- UK VHS cover of The Ryan White Story
- Genre: Drama Biography
- Written by: Phil Penningroth John Herzfeld
- Story by: Phil Penningroth
- Directed by: John Herzfeld
- Starring: Judith Light Lukas Haas George C. Scott
- Theme music composer: Mike Post
- Country of origin: United States
- Original language: English

Production
- Executive producers: Alan Landsburg Howard Lipstone Haim Saban
- Producer: Linda Otto
- Production locations: Russiaville, Indiana Statesville, North Carolina
- Cinematography: Steven Shaw
- Editor: Robert Florio
- Running time: 105 minutes
- Production companies: Landsburg Company Saban International

Original release
- Network: ABC
- Release: January 16, 1989

= The Ryan White Story =

The Ryan White Story is a 1989 American made-for-television biographical drama film starring Lukas Haas, and Judith Light, directed by John Herzfeld. The film first aired on the ABC network on January 16, 1989. It is based on the true story of the American teenager Ryan White, who became a national poster child for HIV/AIDS in the United States, after being expelled from middle school because of his infection. Nielsen ratings estimated that the movie was seen by 15 million viewers on the original airing.

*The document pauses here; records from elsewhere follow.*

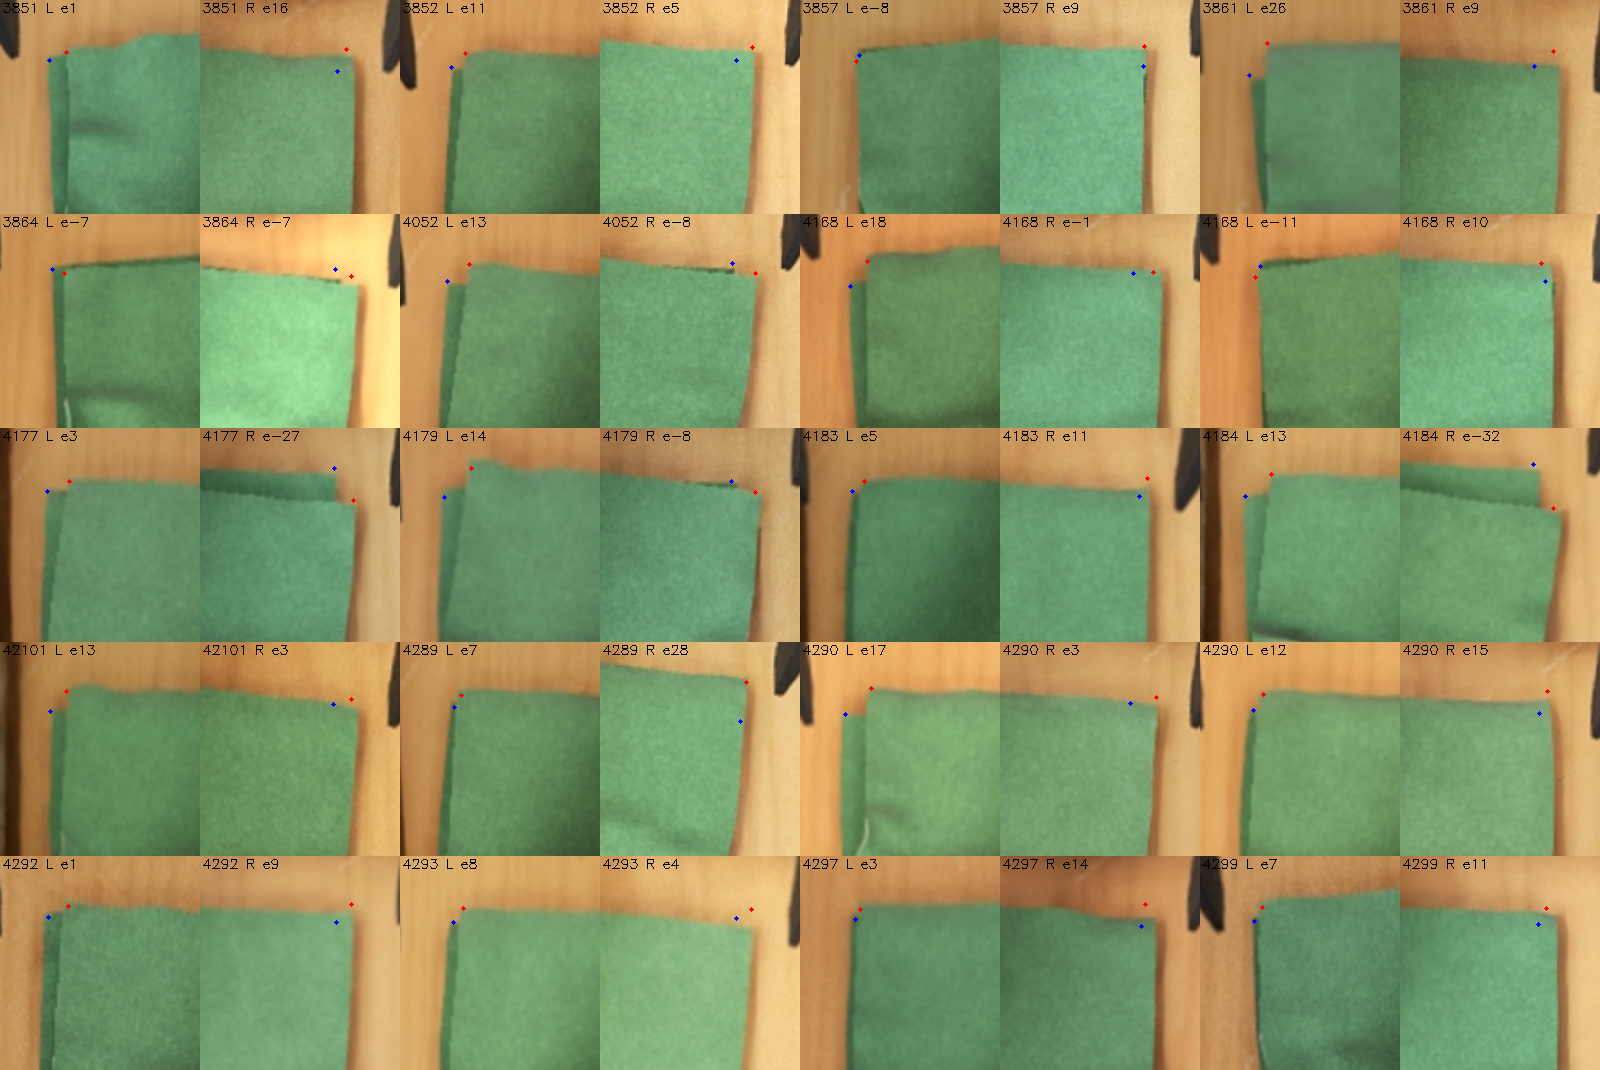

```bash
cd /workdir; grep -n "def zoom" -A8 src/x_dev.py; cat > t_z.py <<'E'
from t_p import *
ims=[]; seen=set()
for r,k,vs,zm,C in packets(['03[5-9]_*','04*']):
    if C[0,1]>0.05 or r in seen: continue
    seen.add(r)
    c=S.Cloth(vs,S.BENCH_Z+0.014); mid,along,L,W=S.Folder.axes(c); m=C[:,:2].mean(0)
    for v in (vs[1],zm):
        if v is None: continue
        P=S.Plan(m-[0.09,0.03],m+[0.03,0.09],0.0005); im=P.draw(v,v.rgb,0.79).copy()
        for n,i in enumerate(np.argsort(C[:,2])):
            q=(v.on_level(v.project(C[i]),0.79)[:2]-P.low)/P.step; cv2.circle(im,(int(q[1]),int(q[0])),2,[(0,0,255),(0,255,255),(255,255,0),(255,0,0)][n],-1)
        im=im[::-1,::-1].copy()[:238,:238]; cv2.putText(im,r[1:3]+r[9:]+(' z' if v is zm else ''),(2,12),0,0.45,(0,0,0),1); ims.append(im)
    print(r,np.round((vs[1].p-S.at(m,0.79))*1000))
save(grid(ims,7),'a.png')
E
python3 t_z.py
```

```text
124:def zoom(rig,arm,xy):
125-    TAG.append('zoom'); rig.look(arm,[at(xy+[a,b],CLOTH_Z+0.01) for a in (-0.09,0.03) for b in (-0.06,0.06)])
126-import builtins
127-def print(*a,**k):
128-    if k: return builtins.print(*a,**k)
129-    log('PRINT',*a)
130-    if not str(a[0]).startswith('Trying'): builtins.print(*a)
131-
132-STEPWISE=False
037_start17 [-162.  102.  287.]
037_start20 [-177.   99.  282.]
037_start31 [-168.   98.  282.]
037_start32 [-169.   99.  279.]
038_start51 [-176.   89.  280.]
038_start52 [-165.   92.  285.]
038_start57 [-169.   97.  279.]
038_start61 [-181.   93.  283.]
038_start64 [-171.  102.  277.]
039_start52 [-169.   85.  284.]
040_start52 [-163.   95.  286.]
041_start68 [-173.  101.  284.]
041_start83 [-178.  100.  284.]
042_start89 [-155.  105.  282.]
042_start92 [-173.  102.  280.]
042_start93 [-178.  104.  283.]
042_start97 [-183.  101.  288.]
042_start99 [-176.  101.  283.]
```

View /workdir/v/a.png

Upon airing, some residents of White's hometown of Kokomo, Indiana felt that the film unfairly portrayed the town in a negative light. The office of Kokomo mayor Robert F. Sargent was flooded with complaints from across the country. Others in the film included Nikki Cox as Ryan's sister Andrea, Sarah Jessica Parker as Laura, a sympathetic nurse, George Dzundza as Ryan's doctor Kleiman, and George C. Scott as Charles Vaughn Sr., Ryan's attorney from Vaughan & Vaughan, who legally argued against school board authorities. The real life Ryan White made a cameo appearance in the film as another hemophiliac AIDS sufferer named Chad. The film's final scene was filmed at South Iredell High School in Statesville, North Carolina. After its airing, the film was released on VHS in the UK.

==Plot==
Ryan White is a teenage hemophiliac who discovers he has contracted AIDS through contaminated blood products and is then barred from attending school by Western School Corporation in Russiaville, Indiana, just outside Kokomo. Ryan and his mother Jeanne engage the services of Charles Vaughn Sr., a high-powered attorney to win back his basic rights to attend school. This turns into a prolonged legal battle of multiple appeals, which ends with Ryan being allowed to attend school on the condition he use disposable flatware in the cafeteria and is exempted from physical education. However, Ryan and his family also must deal with bigotry and unfair judgments against them due to the gossip and lack of knowledge about AIDS. The film ends with Jeanne getting a house in a nearby community and Ryan beginning high school, where he is warmly greeted by the students having been educated about AIDS awareness.

==Cast==
- Lukas Haas as Ryan White
- Judith Light as Jeanne White
- Nikki Cox as Andrea White
- Michael Bowen as Harley
- George Dzundza as Dr. Kleiman
- Sarah Jessica Parker as Laura
- Ryan White as Chad
- Mitch Ryan as Tom
- Grace Zabriskie as Gloria White
- George C. Scott as Charles Vaughan Sr.
- Kathy Wagner as Sue Hatch
- Casey Ellison as Heath

==Reception==
The film received positive reviews from critics upon the original airing. The New York Times gave a favorable review upon release, stating
"Once again prime-time television entertainment is approaching the subject of AIDS through the case of a hemophiliac youth infected through a transfusion of tainted blood. The vast majority of AIDS patients are homosexuals and drug addicts, but television apparently is not ready to explore these groups with any degree of compassion. Innocent youngsters trapped by circumstances beyond their control provide far easier dramatic hooks for uplift exercises. Still, these stories are indeed heartbreaking and do serve as vehicles for exposing public ignorance and prejudice about AIDS. The Ryan White Story is a good case in point. The key roles are more fleshed out and are handled remarkably well. They hold the film together firmly as the unsettling story unfolds. It is a story not only about ignorance but also about an almost total lack of enlightened community leadership in the city of Kokomo. Residents are understandably concerned and frightened, but panic is allowed to take over. It is not a pretty story. Worse, it is a story that didn't have to happen. Ryan White's story is certainly worth telling."

Hal Erickson of AllMovie gave the film four out of five stars and said: "Despite its inherent sadness, The Ryan White Story is a celebration of an exceptional young human being whose short life touched so many others in a positive, uplifting manner."